A splendid overview of the history of Early Normandy and its cultural formation in the latest issue of Anglo-Norman Studies
In 911 (or around that time) the French king, Charles the Simple, entered into a treaty with a Viking chieftain, Rollo, and his comrades in arms. Although the exact nature of the power wielded by the Vikings at that time is as obscure as the extent of the lands, which was ceded to them, this – at least in their own thinkin – marked the beginning of the territorial principality, which later became the Duchy of Normandy.
However, the history of how this mighty power came into being – both in a political, socio-economical and cultural sense – is not easy to write. As it happens a few historians, Flodoard and Richer, occasionally wrote about what went on in this corner of France in the 10th century. However in general, the written sources are few and far between.
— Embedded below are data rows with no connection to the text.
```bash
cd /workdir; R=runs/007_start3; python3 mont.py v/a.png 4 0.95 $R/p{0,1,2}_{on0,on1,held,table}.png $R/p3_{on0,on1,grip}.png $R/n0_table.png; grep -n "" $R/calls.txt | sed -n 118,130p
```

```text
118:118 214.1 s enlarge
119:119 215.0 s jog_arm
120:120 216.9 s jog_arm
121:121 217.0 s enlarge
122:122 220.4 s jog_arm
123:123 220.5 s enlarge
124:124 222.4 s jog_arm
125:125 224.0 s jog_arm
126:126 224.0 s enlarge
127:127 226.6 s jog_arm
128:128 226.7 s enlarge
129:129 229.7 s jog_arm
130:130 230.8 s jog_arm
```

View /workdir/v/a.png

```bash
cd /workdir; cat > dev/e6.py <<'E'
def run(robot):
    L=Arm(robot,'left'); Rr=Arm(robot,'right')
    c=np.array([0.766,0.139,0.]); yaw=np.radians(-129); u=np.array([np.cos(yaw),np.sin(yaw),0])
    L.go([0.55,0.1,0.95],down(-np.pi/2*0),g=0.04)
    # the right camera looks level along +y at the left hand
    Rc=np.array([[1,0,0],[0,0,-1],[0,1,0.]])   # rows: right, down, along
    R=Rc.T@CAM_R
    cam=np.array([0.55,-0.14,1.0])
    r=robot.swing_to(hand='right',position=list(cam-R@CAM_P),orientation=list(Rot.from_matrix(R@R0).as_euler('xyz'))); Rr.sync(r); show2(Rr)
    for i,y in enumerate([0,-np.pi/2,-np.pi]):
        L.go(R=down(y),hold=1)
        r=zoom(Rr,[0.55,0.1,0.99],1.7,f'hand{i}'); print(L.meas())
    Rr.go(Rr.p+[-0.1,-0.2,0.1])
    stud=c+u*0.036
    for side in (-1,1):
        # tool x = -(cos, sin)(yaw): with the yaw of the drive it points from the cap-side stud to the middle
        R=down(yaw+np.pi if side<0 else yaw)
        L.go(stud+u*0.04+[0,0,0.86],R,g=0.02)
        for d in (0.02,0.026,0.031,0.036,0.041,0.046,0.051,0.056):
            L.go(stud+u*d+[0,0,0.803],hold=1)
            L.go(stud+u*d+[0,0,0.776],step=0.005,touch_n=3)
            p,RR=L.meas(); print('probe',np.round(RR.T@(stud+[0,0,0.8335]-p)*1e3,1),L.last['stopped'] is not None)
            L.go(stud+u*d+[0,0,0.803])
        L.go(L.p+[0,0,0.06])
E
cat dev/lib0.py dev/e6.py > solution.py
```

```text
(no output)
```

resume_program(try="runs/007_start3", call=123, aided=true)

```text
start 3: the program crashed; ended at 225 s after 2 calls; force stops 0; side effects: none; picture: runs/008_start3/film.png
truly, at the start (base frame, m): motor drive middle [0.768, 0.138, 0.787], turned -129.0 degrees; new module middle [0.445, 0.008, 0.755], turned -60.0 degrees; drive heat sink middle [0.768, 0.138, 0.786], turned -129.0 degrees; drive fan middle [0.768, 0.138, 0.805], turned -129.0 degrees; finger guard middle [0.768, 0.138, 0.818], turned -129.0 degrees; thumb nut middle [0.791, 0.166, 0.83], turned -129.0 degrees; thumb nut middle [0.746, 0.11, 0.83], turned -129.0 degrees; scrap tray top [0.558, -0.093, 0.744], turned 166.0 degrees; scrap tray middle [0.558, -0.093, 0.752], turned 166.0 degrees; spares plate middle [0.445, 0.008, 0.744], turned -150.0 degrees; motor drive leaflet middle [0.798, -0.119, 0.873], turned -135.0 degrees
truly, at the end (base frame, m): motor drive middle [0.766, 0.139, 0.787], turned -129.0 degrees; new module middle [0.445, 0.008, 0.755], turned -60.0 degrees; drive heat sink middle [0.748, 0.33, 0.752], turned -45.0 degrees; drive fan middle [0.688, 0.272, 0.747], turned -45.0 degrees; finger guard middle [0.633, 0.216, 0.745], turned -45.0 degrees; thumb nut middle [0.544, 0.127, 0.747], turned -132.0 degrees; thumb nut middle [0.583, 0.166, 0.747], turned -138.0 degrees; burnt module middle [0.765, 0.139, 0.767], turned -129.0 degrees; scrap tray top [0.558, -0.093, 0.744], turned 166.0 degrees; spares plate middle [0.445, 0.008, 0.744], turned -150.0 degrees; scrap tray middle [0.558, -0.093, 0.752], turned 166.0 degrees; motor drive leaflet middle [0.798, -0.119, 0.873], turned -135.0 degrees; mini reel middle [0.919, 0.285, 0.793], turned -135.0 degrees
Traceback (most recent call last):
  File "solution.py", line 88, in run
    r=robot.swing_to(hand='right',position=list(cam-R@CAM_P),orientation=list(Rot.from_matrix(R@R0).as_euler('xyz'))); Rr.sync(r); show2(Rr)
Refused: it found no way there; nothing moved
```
For a long time historians fought to make some sense of what went on by twisting and turning the few written sources – (absent) charters, chronicles etc. – into something approaching a consistent narrative [1] . (Much like the way in which historians reflected upon the Viking diaspora and its impact on Anglo-Saxon England in much of the 20th century.)
However, where as the last 50 years of medieval archaeology have contributed immensely to elucidate the impact of the Vikings and the nature of their achievement in new and quite astonishing ways in the other corners of the Viking diaspora (and thus fundamentally changing the history-writing) the same has not happened in connection with the writing of the history of Normandy. Basically this has had to do with the pitiful numbers of archaeological finds of traditional Viking artefacts (tortoise brooches, swords, silver-hoards) plus the very “Frenchy” approach to the whole set of questions.
This lack” has usually been explained away in two (interconnected) ways: Either the Vikings were simply quickly subsumed, overwhelmed by France and the irresistible French culture, thus loosing their cultural identity inside a few decades (There is nothing-to-find-argument). Or there were simply not very many Vikings around, thus creating an understandable void of archaeological traces. Somehow, Normandy thus succeeded in creating its own position as “the wayward child” in Viking studies. On one end of the continuum might be placed the thoroughly Scandinavianized Northern Isles of Scotland. On the other end the thoroughly “Frenchified” Normandy.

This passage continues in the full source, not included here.